True. Except I would have that incredible movie be the pilot episode of a series, where the other episodes are shown on a streaming platform. It's a gimmick to get people into the theater. One of the biggest complaints I have and that I have heard from others is that there is nothing to watch on streaming platforms or that most of it is garbage. To be fair, a lot of it is hard to find or is released so far apart from one another that there will be times during the year when it seems like there is nothing on. 

If you can knock the pilot/movie out of the park, you will have people wanting to watch the series.  I wouldn't stop there though. I would also incentivize people going to the theater by having their ticket stubs enable certain perks online and on the streaming platform. Top of the list would be to eliminate commercials from the streaming platform during the viewing of the series but also link to transmedia content online to make the whole experience more immersive. 

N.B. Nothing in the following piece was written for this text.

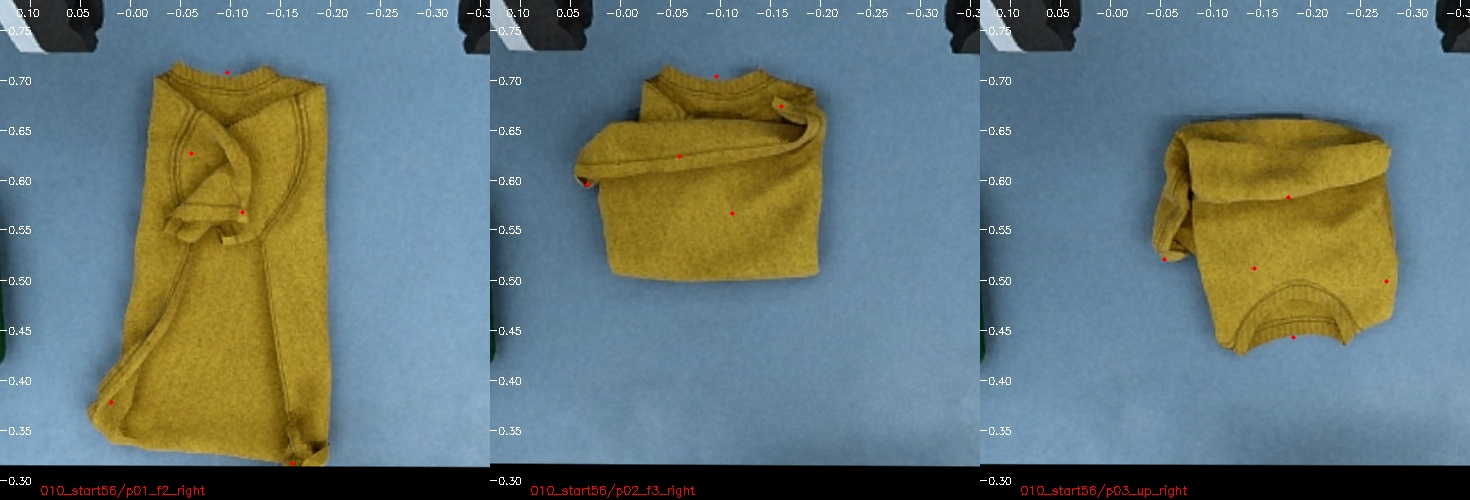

This way you tap into more than just a simple movie-going experience. You want people excited to be at the theater. To then walk out with more than you came in with is also exciting. As long as the movie is good then that would get people invested in the series as well. 

It's a thought. Will anyone come along and do it? I'll try and do it for sure, but will any producer see the possibilities like I do? What if the movie flops and the series only does ok? Would others try the same thing? Maybe not. But if you could lay down a marker for the future then maybe, maybe executives might see the benefit of thinking outside of the box and take positive new steps to try and save the theater-going experience. Movies have been around for over 100 years, and yet it's still just an image on a screen. Sure the process of filming has changed but it's still just moving images with sound. It's like bread and water. You've got to spice up that meal somehow or some people are going to get bored of it.  

This idea is only one option. It coincides with my own style of writing, so it was natural for me to think of it. I do think there needs to be a better link between the theater and streaming experience instead of making it an either-or option. Hollywood wants more people to see their films in the theater instead of waiting for them to come out on streaming so they can make more money. But we also run the risk of a generation of viewers also missing out on the movie-going experience. No one wants to see theaters shuddered and closed. 

I often write about movie theaters in my stories. They mean a lot to me. They are a place of discovery, like a library, or a museum. But they are also a place of pure entertainment like a ballpark, a racetrack, or a carnival. We owe it to society to try and keep theaters open. But we can't do that without adapting. 

Technology is advancing at lightspeed. Streaming is only our current favorite format for consuming scripted entertainment. Soon we will all have holodecks in our homes and we will all be able to get lost in worlds of our own creation. How will movie theaters be able to adapt to that if the people in charge cannot even adapt to streaming services?